The CBI is calling for help for the economy – but will Westminster listen?
The business group publishes its latest services survey today. It does not make for happy reading, writes James Moore
Too much talk that there’s going to be a recession,” said Britain’s prospective prime minister Liz Truss, just over a week ago now.
She claimed that a “level of ambition” was required to “change the orthodoxy” of the Bank of England, which has been forecasting just such an event. Everyone shout it out loud now: “BRITAIN!”
The CBI this morning offers some more reality pills. It is not at all clear that Truss is interested in taking them, but let’s have a run through anyhow of what the business group has to say.
The services sector is the dominant one in UK plc, and it’s not even close. It accounts for more than 80 per cent of the economy. If it shivers, the latter feels the chill at the same time. Right now, it is in sore need of a woolly jumper.
The business group’s service sector survey for the three months to August found cost pressures (+69 per cent) and average selling prices (+31 per cent) growing at record rates.
They are expected to carry on expanding at the same clip during the current three-month quarter, which won’t surprise anyone who has been watching what has actually been going on.
Business volumes were, meanwhile, flat during the period, following growth in the previous quarter. Firms operating in the sector expect them to fall. In fact, expectations are currently at their weakest level since November 2020, when the country was slap bang in the middle of Covid lockdown.
Profitability is plunging, obviously, while uncertainty is weighing on investment decisions. Investment is what the British economy desperately needs. It is wearisome to have to keep banging that particular drum, but that’s the truth of it. Unfortunately, it is not likely to get it if things carry on as they are.
The growth that the economy also desperately needs will continue to be torpid, at best, coming out of the current crisis, unless and until this problem is addressed. The trouble is, when the issue is raised with politicians like Truss, they are apt to stick their fingers in their ears and start singing, I don’t know, the Kylie Minogue songs they used to dance to at the student union disco?
If it was Kylie’s music that they drunkenly flailed around to, her streaming revenues must be going through the roof, because the response to almost every problem Britain faces seems to be to sing “Na na na, na na na na na, na na na, na na na na na”. I invite you to guess the track. It’s a fine pop song, and those are some of the actual lyrics.

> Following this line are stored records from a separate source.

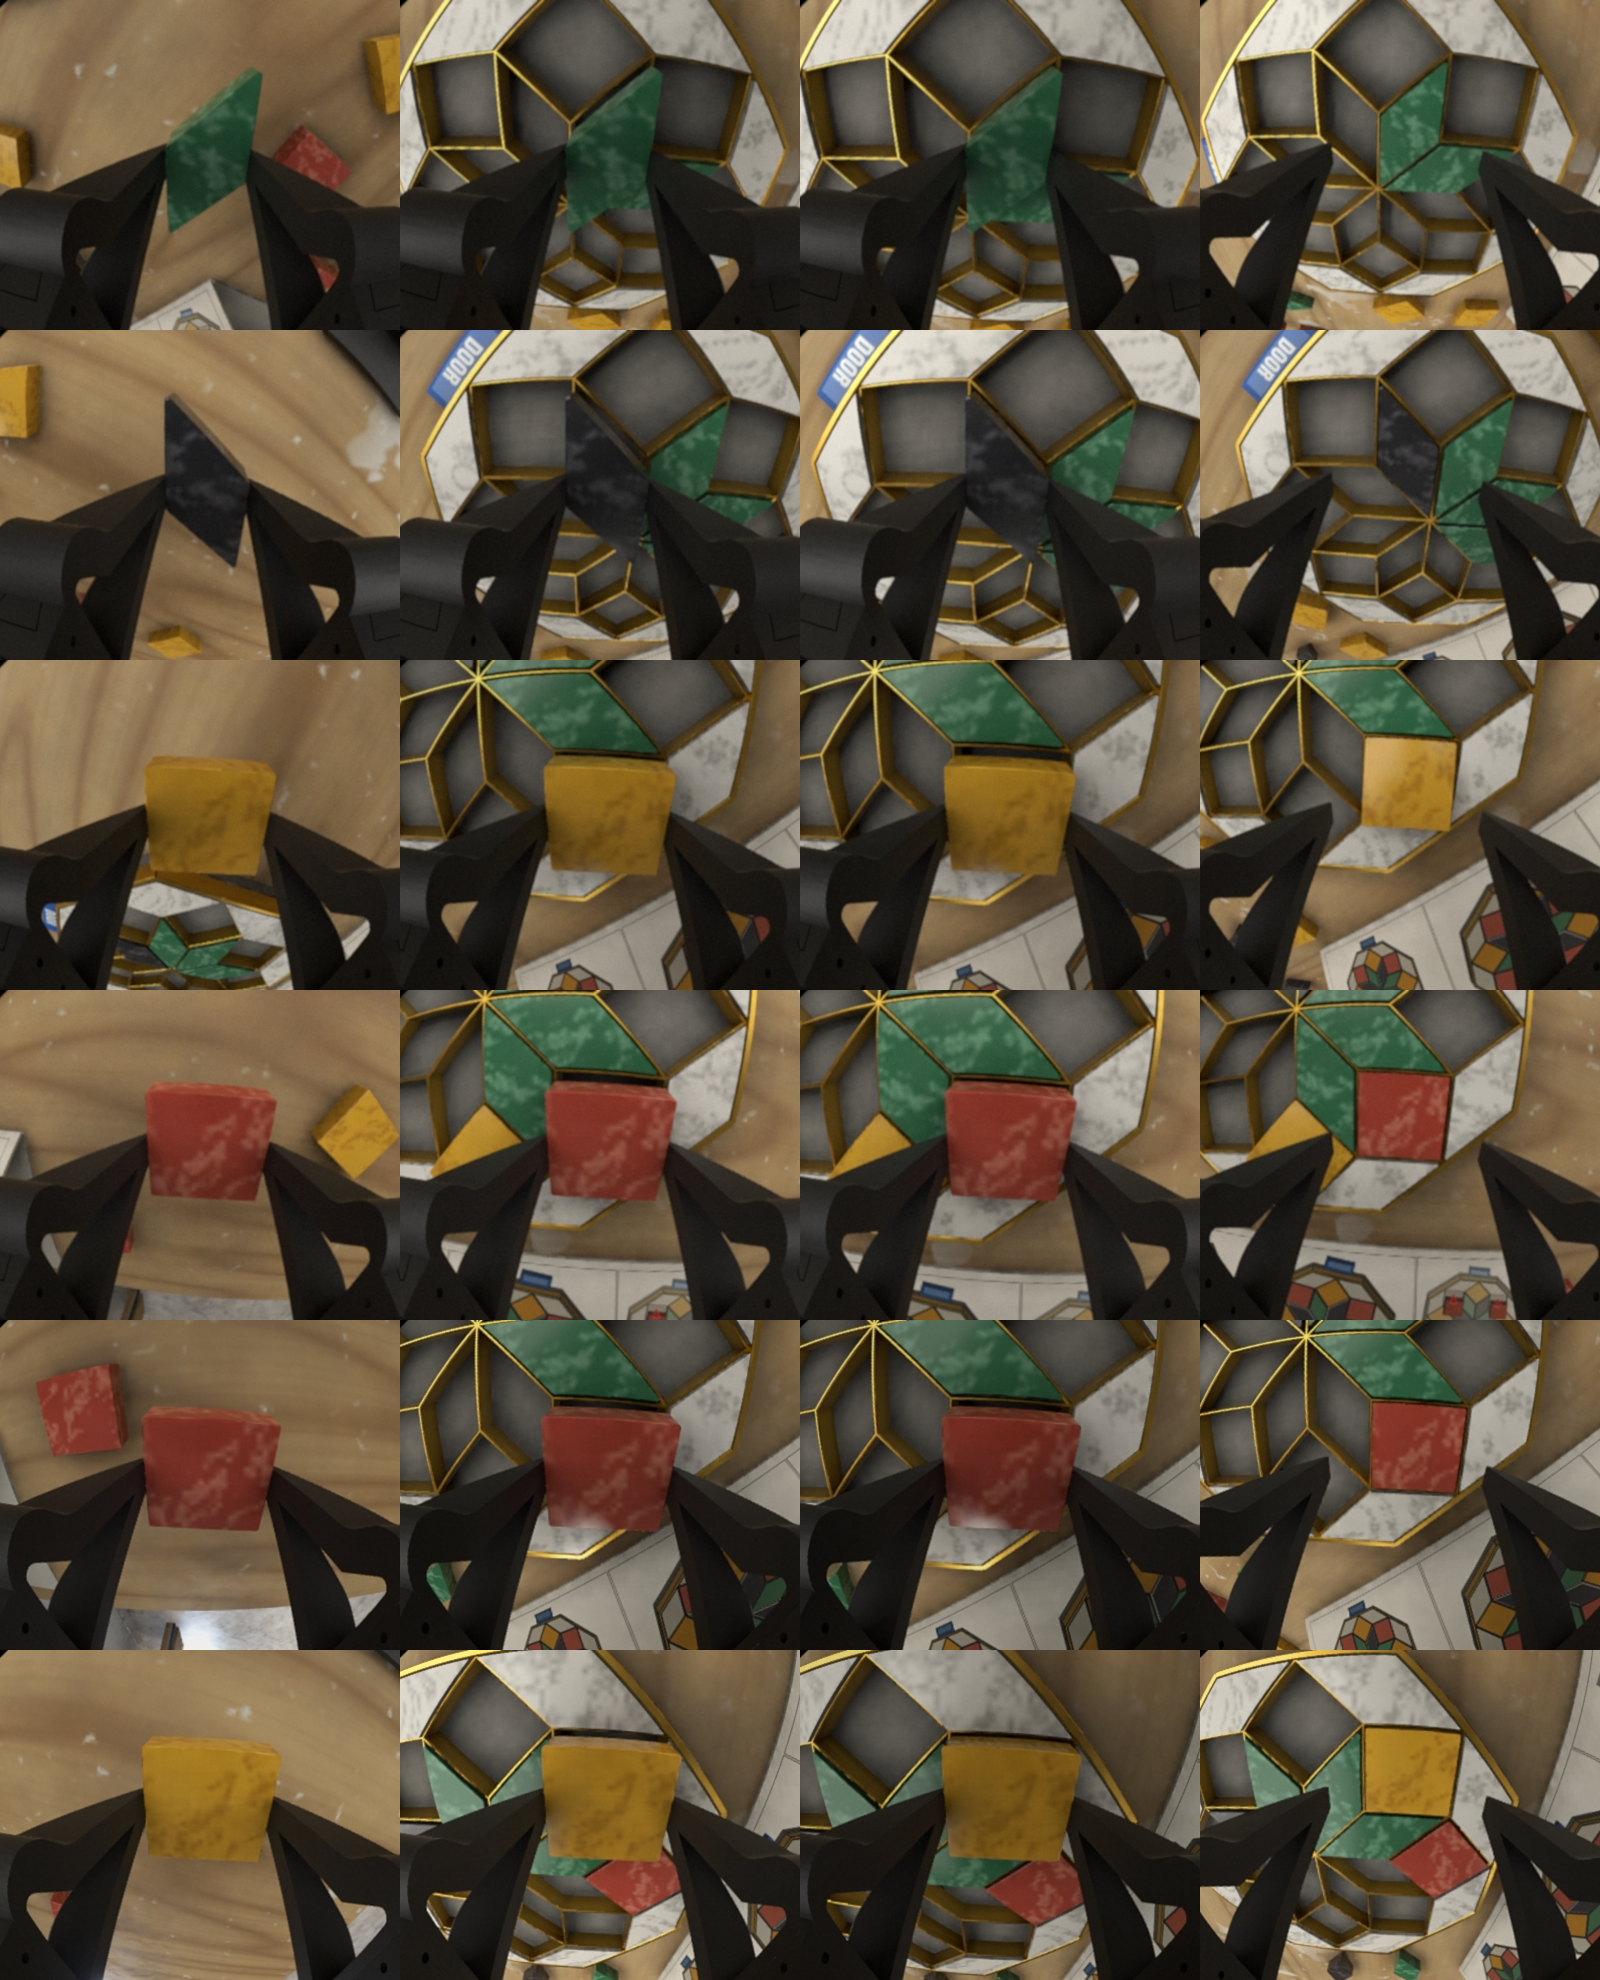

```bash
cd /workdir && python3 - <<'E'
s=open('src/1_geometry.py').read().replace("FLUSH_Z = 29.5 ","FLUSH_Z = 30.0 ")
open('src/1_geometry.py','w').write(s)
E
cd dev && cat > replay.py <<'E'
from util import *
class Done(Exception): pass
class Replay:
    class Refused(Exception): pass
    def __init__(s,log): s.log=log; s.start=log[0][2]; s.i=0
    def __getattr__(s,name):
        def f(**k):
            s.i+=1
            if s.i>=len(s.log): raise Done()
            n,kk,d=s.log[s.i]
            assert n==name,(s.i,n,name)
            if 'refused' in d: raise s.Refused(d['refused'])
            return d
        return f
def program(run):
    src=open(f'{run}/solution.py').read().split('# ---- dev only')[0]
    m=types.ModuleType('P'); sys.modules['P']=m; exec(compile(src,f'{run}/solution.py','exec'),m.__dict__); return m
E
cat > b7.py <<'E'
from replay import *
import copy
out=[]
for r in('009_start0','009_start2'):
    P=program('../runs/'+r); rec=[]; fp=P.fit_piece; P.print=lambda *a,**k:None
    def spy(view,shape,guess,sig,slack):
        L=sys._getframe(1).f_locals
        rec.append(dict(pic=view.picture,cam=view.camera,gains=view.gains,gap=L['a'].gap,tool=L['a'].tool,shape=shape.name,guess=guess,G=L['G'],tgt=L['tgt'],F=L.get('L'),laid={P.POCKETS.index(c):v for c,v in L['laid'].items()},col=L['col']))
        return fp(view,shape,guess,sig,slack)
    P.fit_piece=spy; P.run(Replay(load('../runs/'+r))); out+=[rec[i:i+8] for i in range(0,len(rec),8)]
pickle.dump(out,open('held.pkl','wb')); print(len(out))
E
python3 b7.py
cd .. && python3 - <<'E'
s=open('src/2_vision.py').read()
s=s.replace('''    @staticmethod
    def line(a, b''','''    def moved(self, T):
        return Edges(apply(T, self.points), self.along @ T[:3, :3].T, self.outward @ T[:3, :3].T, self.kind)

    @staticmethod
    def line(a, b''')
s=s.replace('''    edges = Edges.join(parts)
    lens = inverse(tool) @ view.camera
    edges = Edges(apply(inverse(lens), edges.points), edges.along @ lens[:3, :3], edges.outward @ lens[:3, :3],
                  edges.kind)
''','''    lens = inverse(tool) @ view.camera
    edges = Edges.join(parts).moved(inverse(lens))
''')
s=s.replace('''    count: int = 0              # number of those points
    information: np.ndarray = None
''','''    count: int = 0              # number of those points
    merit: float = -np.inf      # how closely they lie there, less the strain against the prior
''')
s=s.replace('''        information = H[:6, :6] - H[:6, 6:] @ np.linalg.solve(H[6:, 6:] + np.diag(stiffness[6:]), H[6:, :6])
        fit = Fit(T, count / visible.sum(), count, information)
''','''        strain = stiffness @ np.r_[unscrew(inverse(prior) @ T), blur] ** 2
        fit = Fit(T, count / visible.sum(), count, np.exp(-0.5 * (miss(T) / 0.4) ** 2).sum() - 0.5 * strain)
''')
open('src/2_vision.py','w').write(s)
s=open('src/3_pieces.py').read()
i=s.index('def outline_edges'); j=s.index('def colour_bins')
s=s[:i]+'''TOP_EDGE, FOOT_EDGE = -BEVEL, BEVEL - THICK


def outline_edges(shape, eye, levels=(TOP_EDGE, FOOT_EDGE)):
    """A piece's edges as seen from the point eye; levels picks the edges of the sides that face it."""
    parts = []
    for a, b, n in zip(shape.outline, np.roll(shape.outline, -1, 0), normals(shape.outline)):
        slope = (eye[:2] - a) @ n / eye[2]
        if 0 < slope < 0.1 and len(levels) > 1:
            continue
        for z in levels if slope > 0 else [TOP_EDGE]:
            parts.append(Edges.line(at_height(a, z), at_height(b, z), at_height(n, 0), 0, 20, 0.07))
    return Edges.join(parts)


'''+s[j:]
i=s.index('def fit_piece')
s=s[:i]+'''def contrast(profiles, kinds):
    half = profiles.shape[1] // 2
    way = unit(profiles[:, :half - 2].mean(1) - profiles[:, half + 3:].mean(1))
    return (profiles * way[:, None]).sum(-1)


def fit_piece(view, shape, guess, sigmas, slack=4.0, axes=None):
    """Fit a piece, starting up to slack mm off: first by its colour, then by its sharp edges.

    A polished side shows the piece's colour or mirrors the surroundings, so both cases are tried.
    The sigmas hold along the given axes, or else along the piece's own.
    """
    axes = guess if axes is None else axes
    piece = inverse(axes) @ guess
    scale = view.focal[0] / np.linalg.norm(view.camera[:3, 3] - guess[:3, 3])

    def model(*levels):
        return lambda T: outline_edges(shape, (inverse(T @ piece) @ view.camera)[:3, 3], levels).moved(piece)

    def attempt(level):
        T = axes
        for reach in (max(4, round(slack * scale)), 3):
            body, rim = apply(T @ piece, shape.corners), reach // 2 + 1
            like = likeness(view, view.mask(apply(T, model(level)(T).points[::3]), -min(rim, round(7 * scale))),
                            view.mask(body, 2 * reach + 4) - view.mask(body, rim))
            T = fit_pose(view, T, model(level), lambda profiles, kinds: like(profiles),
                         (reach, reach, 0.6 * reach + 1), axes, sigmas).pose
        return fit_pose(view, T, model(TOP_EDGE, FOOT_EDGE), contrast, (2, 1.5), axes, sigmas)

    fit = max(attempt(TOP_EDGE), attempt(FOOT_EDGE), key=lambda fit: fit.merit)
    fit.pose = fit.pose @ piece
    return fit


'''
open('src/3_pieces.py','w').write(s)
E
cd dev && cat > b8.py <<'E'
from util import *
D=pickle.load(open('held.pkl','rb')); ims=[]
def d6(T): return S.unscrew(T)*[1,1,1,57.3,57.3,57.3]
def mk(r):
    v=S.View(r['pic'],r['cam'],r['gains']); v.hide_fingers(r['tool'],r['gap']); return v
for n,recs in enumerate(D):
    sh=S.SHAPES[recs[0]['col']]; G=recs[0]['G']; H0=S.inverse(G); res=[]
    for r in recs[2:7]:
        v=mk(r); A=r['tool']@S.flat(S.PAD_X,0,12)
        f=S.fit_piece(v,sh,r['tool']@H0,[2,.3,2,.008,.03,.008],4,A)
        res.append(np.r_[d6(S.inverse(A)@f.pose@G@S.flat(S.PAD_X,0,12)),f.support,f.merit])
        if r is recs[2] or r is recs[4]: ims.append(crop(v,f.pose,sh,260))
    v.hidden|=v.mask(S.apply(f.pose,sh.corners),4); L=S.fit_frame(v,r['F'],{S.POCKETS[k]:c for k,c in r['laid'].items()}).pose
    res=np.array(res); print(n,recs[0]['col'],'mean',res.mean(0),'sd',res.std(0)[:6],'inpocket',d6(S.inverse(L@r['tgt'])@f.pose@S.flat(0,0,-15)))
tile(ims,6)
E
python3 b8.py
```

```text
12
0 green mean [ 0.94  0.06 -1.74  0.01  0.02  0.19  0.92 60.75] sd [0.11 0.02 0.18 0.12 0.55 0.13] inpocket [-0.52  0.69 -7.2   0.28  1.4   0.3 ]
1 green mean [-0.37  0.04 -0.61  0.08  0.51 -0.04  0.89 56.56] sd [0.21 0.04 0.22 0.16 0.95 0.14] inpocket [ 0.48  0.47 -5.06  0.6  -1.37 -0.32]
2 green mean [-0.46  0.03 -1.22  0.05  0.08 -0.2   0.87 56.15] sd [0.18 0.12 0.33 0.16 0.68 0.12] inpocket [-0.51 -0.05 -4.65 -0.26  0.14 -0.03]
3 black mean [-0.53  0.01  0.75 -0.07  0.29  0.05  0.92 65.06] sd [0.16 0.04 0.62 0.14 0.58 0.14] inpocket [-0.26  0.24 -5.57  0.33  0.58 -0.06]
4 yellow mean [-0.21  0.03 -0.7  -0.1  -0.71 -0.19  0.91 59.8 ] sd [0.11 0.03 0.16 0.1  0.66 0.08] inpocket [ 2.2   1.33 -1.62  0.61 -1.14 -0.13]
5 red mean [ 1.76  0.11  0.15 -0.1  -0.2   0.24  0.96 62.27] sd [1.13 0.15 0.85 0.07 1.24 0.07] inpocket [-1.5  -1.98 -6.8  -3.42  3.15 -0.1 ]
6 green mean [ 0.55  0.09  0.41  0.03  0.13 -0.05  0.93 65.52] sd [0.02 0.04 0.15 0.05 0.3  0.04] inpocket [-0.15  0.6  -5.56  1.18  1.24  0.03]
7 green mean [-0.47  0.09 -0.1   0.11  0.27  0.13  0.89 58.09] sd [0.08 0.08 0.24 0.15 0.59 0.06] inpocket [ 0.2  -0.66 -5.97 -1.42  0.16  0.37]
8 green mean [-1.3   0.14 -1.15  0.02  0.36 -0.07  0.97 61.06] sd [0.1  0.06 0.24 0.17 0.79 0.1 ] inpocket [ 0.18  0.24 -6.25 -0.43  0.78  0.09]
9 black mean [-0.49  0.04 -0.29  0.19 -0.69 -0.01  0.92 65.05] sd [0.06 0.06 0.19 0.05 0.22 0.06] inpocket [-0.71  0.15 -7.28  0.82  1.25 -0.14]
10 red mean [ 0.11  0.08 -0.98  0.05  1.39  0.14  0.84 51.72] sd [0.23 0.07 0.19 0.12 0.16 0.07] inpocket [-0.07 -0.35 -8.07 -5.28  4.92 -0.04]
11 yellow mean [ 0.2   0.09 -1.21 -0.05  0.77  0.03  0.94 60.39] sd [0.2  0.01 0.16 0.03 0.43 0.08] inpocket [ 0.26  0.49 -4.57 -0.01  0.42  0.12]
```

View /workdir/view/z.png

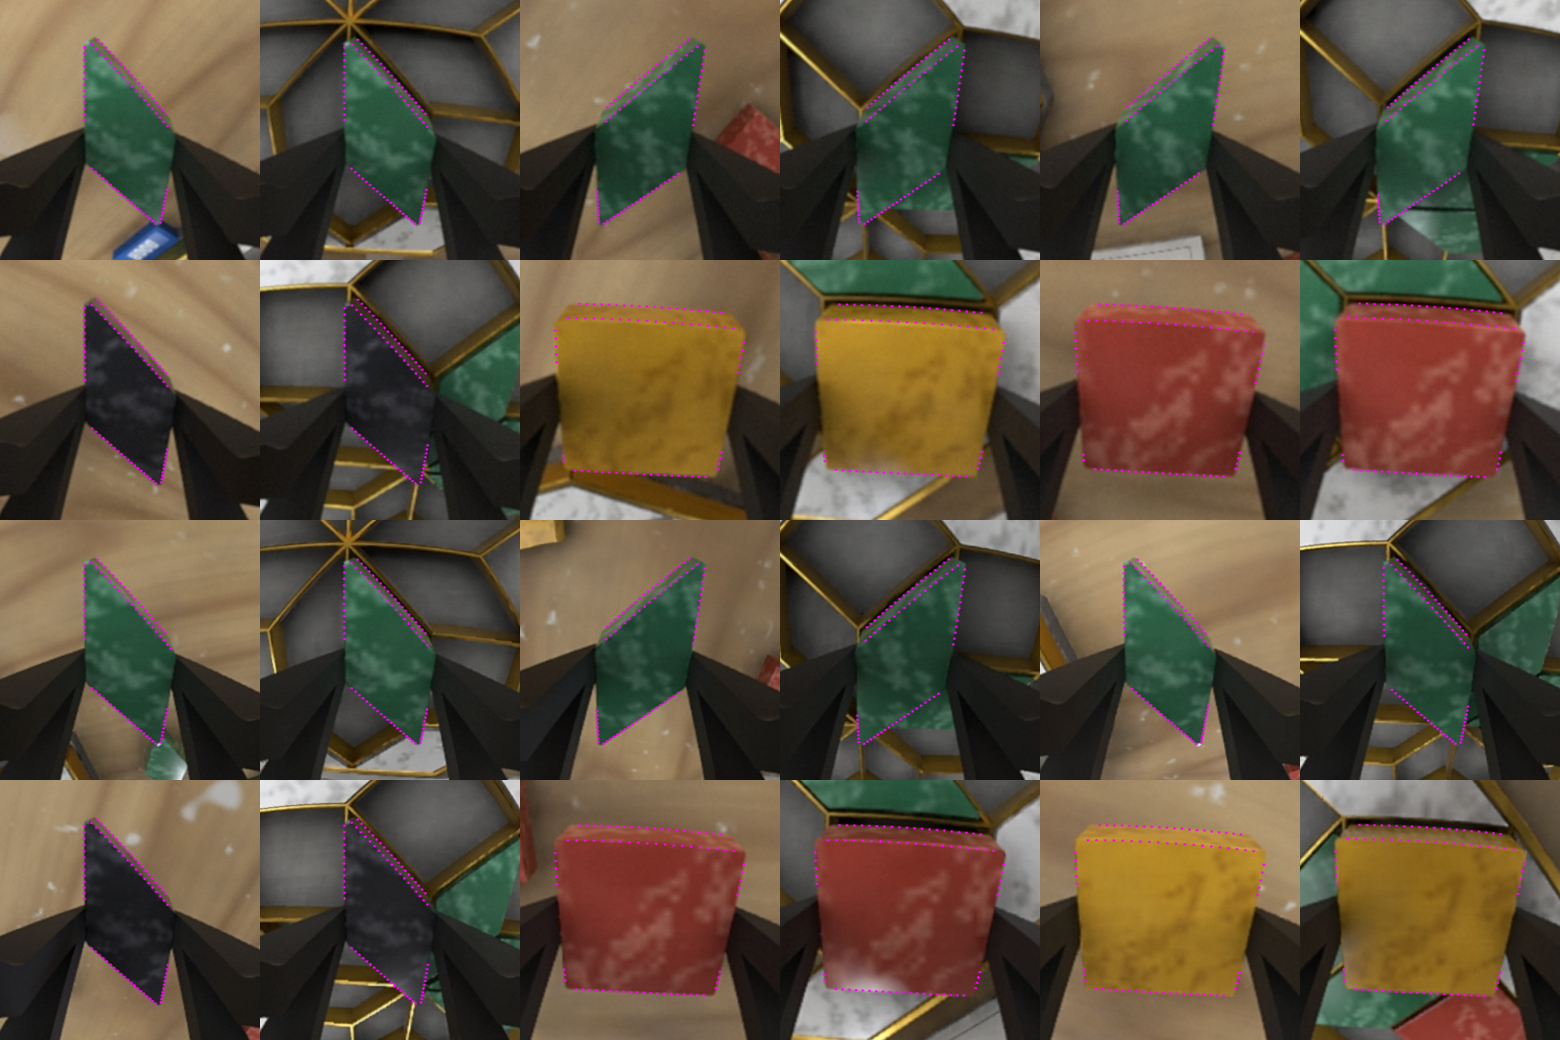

Charlotte Dendy, the CBI’s head of economic surveys, described the pickings for those looking for positives in its missive as “slim”. I assume that she means those looking for positives while still retaining a grip on reality, which the prospective prime minister appears to lack when it comes to business, economics, and much else besides.
I suppose you could point to employment in business and professional services continuing to grow, which it did over the last quarter, albeit at a slightly slower pace than in the three months to May. Trouble is, that will change. Spiralling costs – and it is not just energy – will inevitably mean that some businesses are made unviable. When they fail and lay off their workers, that metric will join the others in heading backwards.
You can ignore reality, just as Truss, her acolytes, and much of her party appear bent upon doing. But you can’t escape it. It is all there in the numbers. It will be there when the recession arrives, as it will.
“Come 5 September, business will be looking to the next prime minister to move swiftly and effectively to help shore up confidence. That means supporting vulnerable households and businesses with high energy prices, and setting out plans to get the UK economy back on a growth trajectory,” says Dendy.
I rather doubt that this is what business is going to get. As such, one does rather wonder how long it will be before Britain’s business community starts to give voice to the criticism you will regularly hear spoken in private.
The vindictive nature of Boris Johnson’s administration – an aspect that doesn’t look likely to change – made businesses and business groups wary of voicing dissent. They feared being frozen out.
Thing is, if you’re not being listened to on the inside – if you’re being answered with Kylie (Na na na, na na na na na) every time you raise an issue – is there any point in being there?